One caveat is that there is the ability to write macros in a spreadsheet tool to enhance the functionality but at that point, it would be more beneficial to take a step back to evaluate whether a Data Preparation Tool or Programming Language would be better suited for the project.
Capabilities
- Data Preparation
- Data Storytelling
Ideal Project
Where Excel and Google Sheets excel are when you have a project that has a low volume of work units, and the complexity of the work units is low. In this scenario, the amount of time it takes to complete the project is low and additional time can be spent ensuring the quality of the project.
Cost and Availability
Where Google Sheets is free with a Google Account, Microsoft Excel has to be purchased if you are not in a setting where you are working at a company or are in school where Excel is provided. Additionally, Microsoft Excel works best on a Windows PC where Google Sheets is browser based and works in any operating System.
Data Visualization Tools
Overview
Learning Curve | Productivity |
6 | 2 |
Data Visualization Tools such as Tableau, Juicebox, and PowerBI allow for creating Data Visualizations with structured and cleansed data. Data Visualization Tool’s will allow for being more productive than using a Spreadsheet tool because of the additional features.
Capabilities
- Data Visualization
Ideal Project
Data Visualization tools will excel at instances where there is a project where data has already been prepared. This will work better with low work units and lower complexity. However, because it has more features, it allows for some additional complexity. Will still struggle with higher volume of work.
Cost and Availability
Data Storytelling Tools must be purchased. This makes them more costly and less accessible.
Programming Language
Overview
Where Programming Languages like R and Python have the greatest learning curve, they also allow for a person to be the most productive and makes it easier to produce higher quality end products. Additionally, as R and Python are both open source, that makes them free and very accessible.
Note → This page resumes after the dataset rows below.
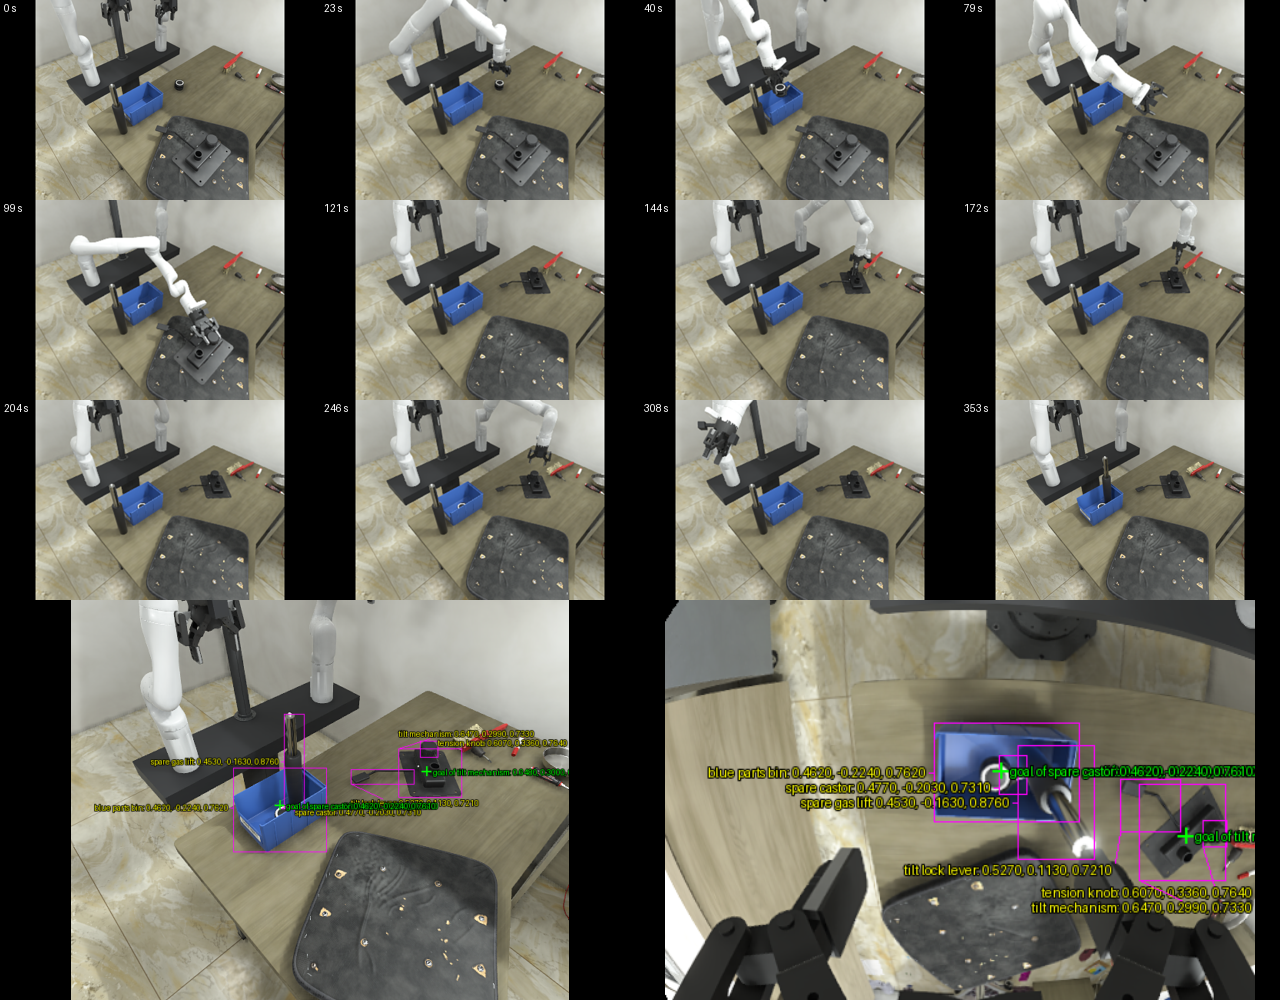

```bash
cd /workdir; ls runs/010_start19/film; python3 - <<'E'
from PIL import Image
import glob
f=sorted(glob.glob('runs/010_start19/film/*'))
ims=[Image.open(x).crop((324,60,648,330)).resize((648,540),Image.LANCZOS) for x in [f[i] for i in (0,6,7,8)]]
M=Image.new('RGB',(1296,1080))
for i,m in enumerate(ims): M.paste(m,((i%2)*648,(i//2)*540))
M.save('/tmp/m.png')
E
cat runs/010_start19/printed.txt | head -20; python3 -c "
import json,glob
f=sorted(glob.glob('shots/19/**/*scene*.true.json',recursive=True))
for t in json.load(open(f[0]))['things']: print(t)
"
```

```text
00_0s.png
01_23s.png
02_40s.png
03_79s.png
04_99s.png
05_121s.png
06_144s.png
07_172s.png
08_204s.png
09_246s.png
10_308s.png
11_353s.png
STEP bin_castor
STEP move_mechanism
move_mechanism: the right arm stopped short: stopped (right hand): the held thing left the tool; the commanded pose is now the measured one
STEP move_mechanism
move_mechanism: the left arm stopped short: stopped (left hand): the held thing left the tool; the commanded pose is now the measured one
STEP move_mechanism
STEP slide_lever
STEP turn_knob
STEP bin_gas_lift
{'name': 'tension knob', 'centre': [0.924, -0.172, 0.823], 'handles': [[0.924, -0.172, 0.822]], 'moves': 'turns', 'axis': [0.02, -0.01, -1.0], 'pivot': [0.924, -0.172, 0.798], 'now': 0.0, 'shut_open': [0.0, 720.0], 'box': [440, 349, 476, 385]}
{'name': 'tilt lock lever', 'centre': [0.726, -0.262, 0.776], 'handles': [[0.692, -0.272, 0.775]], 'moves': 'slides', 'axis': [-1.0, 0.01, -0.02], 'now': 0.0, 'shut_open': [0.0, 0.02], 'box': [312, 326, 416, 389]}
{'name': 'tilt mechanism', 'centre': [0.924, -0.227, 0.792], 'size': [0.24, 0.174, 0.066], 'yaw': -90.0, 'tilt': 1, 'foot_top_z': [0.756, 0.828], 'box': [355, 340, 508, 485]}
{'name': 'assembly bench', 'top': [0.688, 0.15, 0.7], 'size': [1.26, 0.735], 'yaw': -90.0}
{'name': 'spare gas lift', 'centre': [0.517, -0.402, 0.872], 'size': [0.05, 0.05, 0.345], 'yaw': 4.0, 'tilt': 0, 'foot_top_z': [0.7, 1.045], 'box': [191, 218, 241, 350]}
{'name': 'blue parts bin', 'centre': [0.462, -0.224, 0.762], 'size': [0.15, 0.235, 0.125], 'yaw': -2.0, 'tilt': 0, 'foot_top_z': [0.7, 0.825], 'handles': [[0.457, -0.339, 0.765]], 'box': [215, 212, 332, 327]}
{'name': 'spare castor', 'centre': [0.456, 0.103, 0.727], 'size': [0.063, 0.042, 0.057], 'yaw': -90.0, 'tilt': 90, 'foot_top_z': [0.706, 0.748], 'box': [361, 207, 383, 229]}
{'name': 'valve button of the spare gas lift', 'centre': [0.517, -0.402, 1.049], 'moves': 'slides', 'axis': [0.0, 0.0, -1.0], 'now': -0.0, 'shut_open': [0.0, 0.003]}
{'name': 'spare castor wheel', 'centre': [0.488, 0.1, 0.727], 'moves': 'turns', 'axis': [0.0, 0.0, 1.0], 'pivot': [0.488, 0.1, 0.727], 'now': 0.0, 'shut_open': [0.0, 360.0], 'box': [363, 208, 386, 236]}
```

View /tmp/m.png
One of the greatest challenges to getting started with R and Python has been setting them up on a computer. However, there are free offerings for both R and Python allowing for them to be run in a browser without the need for setting up a personal computer.
Capabilities
- Data Preparation
- Data Visualization
Ideal Project
Programming Languages have packages that support a wide variety of project types. However, taking into consideration the learning curve and the amount of time it takes to set up a project, an ideal projects for Programming Languages are ones that require reproducibility, processing a large amount of items, and have complex steps.
Cost and Accessibility
There is no cost to using R and Python. It is accessible for anyone to use that has access to a computer with internet.
Overall Scoring
Below is a list of scores for several types of tools.
Tool | Learning Curve | Productivity |
Spreadsheet Tool (Excel, Google Sheets) | 10 | 1 |
Data Visualization (Tableau, Juicebox, PowerBI) | 6 | 5 |
Programming Language (Python, R) | 1 | 10 |
Conclusion
For projects that have a low volume of work with low complexity, a Spreadsheet Tool will be sufficient. However, if either the complexity or volume of work is high, over the lifetime of a project it would be beneficial to explore using a combination of programming languages and data visualization tools.